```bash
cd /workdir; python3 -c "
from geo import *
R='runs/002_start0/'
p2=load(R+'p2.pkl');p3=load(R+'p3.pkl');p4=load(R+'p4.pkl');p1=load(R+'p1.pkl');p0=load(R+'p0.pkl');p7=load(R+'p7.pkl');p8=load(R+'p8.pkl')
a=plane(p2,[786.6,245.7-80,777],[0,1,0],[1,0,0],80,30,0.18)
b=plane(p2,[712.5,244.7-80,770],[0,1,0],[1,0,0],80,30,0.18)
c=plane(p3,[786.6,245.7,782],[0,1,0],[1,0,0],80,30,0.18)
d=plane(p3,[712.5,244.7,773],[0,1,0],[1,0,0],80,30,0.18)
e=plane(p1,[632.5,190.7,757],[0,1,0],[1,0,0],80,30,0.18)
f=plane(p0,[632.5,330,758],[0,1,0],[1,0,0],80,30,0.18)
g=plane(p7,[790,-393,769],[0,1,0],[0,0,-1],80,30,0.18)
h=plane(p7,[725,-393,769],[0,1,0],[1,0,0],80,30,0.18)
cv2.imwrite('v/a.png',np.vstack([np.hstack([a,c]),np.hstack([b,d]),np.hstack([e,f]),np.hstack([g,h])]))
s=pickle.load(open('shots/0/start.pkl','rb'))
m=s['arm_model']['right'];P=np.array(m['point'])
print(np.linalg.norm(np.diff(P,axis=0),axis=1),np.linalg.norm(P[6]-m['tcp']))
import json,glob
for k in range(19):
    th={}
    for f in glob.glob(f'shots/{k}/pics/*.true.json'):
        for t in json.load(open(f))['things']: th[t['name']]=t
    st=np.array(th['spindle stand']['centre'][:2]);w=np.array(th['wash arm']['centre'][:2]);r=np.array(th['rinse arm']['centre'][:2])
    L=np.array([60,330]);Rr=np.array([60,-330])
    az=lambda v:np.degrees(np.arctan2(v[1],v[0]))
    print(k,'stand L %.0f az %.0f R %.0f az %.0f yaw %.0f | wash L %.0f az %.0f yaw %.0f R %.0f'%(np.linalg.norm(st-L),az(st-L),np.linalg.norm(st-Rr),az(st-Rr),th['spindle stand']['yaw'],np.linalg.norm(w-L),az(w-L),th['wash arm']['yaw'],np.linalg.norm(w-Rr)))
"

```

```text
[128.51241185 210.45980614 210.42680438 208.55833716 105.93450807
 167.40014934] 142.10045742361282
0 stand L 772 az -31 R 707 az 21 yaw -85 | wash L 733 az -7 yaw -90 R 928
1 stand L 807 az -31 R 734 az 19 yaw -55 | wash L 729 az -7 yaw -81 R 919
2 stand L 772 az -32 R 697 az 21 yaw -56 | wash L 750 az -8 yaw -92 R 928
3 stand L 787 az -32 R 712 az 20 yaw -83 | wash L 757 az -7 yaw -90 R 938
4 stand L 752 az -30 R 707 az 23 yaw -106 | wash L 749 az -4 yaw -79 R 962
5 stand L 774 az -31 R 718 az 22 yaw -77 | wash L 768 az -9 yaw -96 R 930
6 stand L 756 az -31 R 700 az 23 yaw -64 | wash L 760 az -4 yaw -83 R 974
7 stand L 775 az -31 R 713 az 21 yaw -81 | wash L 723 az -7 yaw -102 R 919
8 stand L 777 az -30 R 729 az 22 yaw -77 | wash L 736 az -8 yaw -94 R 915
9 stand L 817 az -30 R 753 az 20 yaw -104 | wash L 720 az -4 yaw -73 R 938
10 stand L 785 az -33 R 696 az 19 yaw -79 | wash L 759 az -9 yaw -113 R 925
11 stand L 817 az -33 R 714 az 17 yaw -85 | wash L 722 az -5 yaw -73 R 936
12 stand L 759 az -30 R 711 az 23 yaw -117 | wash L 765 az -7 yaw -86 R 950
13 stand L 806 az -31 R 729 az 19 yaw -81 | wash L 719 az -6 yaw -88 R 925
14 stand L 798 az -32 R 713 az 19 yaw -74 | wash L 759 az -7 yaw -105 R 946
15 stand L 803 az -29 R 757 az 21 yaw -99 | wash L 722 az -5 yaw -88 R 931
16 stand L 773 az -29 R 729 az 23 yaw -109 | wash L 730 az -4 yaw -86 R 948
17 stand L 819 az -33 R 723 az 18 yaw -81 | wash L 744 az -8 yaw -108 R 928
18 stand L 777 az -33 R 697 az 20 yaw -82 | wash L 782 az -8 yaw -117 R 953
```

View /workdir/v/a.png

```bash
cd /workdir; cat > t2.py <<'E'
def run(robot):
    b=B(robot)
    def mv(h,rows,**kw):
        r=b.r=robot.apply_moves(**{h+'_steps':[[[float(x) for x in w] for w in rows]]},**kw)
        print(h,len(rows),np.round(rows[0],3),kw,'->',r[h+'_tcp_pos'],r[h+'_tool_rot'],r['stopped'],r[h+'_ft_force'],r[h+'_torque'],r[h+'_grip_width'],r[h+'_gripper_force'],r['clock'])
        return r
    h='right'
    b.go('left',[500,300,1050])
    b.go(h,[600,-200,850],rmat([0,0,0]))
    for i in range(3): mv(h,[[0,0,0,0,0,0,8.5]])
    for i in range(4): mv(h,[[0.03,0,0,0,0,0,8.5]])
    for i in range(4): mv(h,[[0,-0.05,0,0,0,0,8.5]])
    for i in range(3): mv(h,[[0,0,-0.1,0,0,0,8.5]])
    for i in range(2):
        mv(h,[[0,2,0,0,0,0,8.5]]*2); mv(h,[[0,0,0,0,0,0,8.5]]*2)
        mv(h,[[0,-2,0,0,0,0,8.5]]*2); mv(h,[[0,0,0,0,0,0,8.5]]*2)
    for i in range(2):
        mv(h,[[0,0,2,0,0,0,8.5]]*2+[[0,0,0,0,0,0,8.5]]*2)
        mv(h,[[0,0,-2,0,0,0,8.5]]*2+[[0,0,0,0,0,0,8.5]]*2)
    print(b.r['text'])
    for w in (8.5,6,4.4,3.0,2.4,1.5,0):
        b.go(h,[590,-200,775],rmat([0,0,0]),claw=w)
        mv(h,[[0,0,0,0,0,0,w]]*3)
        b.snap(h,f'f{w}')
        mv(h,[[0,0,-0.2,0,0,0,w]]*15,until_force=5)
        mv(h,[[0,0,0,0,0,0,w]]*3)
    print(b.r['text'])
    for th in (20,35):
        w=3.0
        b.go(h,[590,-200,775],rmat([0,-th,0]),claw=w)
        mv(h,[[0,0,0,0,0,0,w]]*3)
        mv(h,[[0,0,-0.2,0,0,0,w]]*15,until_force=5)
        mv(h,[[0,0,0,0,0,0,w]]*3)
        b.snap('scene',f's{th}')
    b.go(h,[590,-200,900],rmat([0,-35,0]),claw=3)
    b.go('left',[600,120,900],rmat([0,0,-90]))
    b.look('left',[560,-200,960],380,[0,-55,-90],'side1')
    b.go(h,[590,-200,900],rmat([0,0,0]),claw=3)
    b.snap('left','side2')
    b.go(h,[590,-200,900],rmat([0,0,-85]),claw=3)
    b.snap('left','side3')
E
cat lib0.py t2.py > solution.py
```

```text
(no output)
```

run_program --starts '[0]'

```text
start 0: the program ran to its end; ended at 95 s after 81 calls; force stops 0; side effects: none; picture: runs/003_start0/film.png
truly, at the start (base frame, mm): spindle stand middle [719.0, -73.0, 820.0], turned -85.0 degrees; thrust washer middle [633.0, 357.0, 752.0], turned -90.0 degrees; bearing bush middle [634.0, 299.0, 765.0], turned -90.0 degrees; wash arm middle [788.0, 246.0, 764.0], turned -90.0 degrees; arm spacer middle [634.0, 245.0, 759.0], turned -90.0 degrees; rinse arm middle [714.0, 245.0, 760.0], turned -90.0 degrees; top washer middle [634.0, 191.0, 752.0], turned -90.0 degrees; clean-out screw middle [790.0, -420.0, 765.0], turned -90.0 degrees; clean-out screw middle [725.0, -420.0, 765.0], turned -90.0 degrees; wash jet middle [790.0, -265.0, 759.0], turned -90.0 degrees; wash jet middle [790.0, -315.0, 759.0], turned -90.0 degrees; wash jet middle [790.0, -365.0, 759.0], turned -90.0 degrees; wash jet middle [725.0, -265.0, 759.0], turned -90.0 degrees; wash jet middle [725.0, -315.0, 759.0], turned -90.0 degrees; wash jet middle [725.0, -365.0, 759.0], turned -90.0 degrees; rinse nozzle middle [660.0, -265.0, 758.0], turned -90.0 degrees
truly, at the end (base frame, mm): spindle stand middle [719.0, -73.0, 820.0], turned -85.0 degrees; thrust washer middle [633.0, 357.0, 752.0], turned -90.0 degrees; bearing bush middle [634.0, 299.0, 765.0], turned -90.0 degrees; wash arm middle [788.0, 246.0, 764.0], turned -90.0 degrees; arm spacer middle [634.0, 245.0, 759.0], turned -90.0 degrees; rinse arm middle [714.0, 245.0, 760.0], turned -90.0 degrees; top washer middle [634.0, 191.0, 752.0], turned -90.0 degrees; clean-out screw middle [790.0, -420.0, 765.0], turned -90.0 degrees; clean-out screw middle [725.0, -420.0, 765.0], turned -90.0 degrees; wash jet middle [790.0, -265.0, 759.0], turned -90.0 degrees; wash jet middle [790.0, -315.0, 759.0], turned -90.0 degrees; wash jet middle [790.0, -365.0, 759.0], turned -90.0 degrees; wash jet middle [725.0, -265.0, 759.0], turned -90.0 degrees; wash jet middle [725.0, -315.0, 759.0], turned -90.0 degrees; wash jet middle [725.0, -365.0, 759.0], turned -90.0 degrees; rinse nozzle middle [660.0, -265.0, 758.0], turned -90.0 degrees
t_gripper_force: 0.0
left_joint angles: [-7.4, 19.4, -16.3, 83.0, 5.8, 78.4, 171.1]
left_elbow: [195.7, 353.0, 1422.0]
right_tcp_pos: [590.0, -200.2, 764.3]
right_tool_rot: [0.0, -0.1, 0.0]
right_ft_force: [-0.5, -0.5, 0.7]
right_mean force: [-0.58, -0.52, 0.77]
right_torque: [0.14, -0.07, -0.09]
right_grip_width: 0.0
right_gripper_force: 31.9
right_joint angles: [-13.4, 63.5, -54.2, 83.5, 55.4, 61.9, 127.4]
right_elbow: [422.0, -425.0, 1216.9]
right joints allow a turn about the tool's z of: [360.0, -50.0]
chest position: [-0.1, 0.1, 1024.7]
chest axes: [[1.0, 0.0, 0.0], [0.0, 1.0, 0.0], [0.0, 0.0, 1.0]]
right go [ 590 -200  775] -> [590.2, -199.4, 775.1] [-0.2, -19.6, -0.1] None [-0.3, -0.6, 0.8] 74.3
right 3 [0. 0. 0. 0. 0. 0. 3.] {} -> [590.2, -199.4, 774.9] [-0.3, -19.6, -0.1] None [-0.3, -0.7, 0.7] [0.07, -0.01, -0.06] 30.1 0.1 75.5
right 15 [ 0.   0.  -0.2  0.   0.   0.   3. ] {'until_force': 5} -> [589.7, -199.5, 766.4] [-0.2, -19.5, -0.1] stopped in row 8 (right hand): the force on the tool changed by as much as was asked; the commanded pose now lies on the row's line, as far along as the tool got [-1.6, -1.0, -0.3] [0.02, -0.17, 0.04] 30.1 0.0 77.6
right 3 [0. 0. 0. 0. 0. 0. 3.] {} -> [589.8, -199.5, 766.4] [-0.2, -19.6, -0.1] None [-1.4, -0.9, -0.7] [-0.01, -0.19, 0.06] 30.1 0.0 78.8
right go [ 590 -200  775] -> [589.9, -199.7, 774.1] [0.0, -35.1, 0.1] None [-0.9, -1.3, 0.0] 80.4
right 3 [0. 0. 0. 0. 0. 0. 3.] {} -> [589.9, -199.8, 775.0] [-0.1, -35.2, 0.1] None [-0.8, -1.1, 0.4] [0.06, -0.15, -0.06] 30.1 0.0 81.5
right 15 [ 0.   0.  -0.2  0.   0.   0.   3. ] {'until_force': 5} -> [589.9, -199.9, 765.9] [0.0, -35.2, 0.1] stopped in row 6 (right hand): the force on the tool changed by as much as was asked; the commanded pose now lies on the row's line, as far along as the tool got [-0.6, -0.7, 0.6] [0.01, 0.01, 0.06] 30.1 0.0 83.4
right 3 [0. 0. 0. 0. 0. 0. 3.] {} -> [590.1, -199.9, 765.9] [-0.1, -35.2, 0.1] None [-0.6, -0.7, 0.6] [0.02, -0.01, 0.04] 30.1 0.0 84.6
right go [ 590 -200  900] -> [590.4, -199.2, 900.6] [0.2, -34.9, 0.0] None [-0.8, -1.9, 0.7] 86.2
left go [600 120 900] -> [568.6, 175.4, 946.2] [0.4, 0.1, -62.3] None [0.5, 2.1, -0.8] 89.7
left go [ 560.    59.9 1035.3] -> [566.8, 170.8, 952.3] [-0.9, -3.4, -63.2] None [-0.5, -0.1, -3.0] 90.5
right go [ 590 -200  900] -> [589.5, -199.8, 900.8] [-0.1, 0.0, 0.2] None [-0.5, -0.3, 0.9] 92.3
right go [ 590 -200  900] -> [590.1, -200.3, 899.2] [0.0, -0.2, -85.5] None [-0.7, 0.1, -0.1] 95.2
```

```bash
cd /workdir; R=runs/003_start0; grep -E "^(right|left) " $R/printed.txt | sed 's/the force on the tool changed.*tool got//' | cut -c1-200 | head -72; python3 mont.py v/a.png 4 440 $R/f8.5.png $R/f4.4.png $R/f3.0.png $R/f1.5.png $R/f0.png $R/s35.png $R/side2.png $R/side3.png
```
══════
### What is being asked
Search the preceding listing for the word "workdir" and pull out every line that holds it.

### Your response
cd /workdir; python3 -c "
View /workdir/v/a.png
cd /workdir; cat > t2.py <<'E'
cd /workdir; R=runs/003_start0; grep -E "^(right|left) " $R/printed.txt | sed 's/the force on the tool changed.*tool got//' | cut -c1-200 | head -72; python3 mont.py v/a.png 4 440 $R/f8.5.png $R/f4.4.png $R/f3.0.png $R/f1.5.png $R/f0.png $R/s35.png $R/side2.png $R/side3.png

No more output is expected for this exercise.